При таком образе жизни я скоро дошел до того, что, всецело погрузившись в музыку, уже не был в состоянии думать ни о чем другом. Скрепя сердце ходил я в свою контору; стеснение и необходимость быть усидчивым причиняли мне невыносимую муку, и я наконец пришел к решению оставить должность, чтобы целиком отдаться музыке. Вполне понятно, что сумасбродство это встретило возражение. Бросить приличное место с определенным доходом, чтобы гоняться за ненадежными уроками, было слишком неблагоразумно и не могло понравиться маменьке. Даже предполагая в будущем большие успехи, о которых я мечтал, обречь себя на всю жизнь карьере музыканта – значило поставить слишком скромные пределы своему честолюбию. Маменька, замышлявшая только грандиозные проекты и уже не принимавшая на веру оценку, данную мне д’Обоном, с сожалением смотрела на мое увлечение искусством, которое она считала пустым, и часто повторяла мне провинциальную поговорку, менее применимую в Париже: «Кто все пляшет да поет, далеко не пойдет». С другой стороны, она видела, что увлеченье мое непреодолимо; страсть моя к музыке доходила до неистовства, и можно было опасаться, что, манкируя своими обязанностями, я не удержусь на службе и что гораздо лучше мне уйти самому. Вдобавок я твердил ей, что моя служба долго не продлится, что, для того чтобы жить, мне нужна специальность, и лучше всего закрепить практикой ту, которая соответствует моей склонности и избрана для меня самой маменькой, чем ставить себя в зависимость от протекции или проделывать новые опыты, которые могут окончиться плохо, так что в конце концов подходящий для обучения возраст минует, и я останусь без всяких средств к добыванию хлеба насущного. Наконец я вырвал у нее согласие, больше при помощи ласк и упрашивания, чем при помощи доводов, которые убедили бы ее. Тотчас же я побежал благодарить главного директора налогового управления г-на Кокчелли, словно совершал геройский подвиг, и покинул свою должность без повода, причины и предлога, радуясь при этом не меньше, а пожалуй, даже больше, чем за два года перед тем, когда это место получил.
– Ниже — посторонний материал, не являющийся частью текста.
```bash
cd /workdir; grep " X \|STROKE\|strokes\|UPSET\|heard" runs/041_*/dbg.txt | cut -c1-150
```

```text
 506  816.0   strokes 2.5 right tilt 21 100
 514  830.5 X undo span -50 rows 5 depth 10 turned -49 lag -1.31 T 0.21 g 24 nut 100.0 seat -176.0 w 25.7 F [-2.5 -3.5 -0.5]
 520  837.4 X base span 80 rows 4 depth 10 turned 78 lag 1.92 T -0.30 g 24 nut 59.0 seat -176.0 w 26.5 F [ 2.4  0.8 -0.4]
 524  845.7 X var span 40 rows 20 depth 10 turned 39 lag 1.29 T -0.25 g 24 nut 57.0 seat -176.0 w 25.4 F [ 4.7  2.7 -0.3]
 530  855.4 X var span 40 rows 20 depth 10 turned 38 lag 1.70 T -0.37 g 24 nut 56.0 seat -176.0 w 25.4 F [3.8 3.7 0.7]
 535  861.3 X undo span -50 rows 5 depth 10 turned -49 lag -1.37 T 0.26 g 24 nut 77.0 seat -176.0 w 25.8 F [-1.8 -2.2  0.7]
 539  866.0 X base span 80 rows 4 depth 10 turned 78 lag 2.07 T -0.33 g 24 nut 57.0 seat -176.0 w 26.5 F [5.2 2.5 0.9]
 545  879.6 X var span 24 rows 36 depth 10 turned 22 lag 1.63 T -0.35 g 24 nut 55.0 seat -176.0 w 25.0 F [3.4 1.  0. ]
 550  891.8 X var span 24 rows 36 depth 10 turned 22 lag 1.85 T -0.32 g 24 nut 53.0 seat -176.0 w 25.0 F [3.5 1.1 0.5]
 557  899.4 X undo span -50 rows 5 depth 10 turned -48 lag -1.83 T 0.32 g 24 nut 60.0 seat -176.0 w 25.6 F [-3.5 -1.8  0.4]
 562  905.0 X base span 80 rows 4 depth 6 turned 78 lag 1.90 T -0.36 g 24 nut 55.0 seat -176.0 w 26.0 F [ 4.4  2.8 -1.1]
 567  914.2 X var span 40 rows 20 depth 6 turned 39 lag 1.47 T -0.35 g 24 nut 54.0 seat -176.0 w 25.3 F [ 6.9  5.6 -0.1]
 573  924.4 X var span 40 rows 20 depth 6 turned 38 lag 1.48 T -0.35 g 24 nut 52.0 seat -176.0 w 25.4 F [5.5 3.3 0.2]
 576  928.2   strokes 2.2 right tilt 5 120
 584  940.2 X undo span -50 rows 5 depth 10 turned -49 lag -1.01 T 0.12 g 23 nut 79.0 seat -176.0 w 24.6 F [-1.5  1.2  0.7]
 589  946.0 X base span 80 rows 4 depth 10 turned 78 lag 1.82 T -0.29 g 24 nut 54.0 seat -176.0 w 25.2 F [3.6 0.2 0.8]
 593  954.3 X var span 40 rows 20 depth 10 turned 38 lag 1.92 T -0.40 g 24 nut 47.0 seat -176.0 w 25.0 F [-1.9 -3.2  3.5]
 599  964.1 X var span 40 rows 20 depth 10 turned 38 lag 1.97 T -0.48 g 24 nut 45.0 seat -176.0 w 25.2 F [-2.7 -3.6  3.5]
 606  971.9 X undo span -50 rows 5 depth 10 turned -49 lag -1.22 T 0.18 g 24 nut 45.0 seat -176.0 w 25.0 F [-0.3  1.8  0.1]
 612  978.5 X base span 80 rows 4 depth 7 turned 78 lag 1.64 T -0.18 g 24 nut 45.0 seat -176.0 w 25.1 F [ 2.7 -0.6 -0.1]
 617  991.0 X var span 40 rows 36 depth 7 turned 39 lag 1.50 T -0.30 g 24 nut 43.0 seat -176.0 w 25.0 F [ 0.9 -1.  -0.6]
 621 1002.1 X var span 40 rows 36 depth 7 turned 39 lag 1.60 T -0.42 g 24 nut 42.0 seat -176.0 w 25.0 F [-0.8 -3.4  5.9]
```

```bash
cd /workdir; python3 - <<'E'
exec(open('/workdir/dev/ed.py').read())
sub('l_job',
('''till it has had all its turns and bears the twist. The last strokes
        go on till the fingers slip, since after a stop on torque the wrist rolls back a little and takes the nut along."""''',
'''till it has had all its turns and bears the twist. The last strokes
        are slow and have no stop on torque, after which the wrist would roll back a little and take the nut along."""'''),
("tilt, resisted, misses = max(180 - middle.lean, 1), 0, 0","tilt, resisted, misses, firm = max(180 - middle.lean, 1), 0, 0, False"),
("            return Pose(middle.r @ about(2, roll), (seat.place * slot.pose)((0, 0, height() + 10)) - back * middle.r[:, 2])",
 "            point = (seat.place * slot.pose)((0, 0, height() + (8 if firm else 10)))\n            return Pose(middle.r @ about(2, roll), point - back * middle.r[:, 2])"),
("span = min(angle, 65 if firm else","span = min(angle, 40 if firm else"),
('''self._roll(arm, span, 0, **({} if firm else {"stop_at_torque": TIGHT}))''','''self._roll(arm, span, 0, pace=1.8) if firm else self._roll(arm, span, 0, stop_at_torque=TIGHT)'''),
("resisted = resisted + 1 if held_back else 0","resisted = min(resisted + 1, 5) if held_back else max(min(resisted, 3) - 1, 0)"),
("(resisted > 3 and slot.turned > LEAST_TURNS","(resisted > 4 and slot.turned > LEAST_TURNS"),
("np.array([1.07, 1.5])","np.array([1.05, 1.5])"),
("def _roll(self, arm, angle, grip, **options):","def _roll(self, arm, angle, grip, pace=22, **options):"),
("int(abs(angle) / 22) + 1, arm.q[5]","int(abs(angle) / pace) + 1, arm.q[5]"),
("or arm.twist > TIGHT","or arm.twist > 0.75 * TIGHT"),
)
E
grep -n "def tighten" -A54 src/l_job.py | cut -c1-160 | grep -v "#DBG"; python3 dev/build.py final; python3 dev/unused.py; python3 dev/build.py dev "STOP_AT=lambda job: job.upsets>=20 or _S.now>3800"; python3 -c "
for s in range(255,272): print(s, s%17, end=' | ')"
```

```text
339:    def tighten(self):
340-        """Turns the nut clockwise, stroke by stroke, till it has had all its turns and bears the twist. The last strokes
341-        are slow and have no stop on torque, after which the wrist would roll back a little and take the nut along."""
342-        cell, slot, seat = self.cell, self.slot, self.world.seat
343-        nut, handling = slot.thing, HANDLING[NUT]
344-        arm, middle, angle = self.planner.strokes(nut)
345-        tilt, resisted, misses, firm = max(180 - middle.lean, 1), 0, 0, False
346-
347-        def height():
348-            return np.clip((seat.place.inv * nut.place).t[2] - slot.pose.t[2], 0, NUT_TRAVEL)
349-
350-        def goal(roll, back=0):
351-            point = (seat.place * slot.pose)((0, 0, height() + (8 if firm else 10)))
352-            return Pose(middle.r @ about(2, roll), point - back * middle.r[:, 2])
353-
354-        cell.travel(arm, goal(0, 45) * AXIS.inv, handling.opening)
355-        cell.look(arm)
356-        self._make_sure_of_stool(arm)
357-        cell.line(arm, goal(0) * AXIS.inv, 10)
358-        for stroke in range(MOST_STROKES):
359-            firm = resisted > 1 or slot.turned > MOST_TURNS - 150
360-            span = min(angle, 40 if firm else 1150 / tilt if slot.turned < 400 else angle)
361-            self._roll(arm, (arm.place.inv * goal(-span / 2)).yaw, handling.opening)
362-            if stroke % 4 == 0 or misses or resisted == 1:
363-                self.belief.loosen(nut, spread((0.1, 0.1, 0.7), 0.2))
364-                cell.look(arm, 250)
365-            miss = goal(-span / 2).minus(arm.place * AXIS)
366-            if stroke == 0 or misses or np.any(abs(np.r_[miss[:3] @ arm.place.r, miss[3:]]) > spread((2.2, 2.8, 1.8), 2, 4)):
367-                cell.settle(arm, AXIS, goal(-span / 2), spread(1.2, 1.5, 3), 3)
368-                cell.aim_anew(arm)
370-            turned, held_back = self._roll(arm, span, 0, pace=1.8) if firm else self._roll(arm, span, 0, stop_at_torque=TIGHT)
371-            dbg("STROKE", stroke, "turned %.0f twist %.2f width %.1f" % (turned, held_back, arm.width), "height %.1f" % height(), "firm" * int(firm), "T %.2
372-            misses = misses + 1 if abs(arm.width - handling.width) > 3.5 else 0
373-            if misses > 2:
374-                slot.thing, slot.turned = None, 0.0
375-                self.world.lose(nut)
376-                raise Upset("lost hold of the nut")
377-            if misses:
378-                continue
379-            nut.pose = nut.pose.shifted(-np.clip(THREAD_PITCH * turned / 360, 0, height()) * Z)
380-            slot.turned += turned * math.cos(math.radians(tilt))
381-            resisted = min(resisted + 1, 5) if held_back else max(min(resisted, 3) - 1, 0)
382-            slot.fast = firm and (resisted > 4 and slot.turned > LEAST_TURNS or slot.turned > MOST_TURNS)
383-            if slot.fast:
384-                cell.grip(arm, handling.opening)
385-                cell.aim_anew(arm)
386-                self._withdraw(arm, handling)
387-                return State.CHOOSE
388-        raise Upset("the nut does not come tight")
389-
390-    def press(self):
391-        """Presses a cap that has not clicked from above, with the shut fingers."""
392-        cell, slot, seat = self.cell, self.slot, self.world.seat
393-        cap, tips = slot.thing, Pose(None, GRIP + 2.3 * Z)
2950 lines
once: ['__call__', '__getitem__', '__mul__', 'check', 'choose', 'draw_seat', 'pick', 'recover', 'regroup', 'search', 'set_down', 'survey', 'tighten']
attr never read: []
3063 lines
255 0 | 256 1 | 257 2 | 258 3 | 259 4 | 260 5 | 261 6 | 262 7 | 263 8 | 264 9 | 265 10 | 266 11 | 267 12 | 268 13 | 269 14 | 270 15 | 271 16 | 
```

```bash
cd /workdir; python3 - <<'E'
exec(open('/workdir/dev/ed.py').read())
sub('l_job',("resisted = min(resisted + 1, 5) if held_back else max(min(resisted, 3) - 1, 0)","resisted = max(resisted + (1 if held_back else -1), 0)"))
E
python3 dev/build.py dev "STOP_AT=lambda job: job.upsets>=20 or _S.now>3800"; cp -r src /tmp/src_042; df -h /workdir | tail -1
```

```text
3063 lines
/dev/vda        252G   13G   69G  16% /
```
Этот поступок, как ни был он сумасброден, вызвал ко мне в округе некоторое уважение, и оно пошло мне на пользу. Одни предполагали, что у меня есть средства, хотя на деле их не было; другие, видя, что я совершенно отдался музыке, судили о моем таланте по моему самопожертвованию и думали, что при такой страсти к этому искусству я должен в совершенстве владеть им. В царстве слепых и кривой сойдет за короля: я прослыл искусным учителем, потому что кругом были только плохие. Обладая, впрочем, некоторым вкусом в пении, вызывая к себе расположение своим возрастом и наружностью, я вскоре приобрел учениц больше, чем требовалось, чтобы возместить мне жалованье секретаря.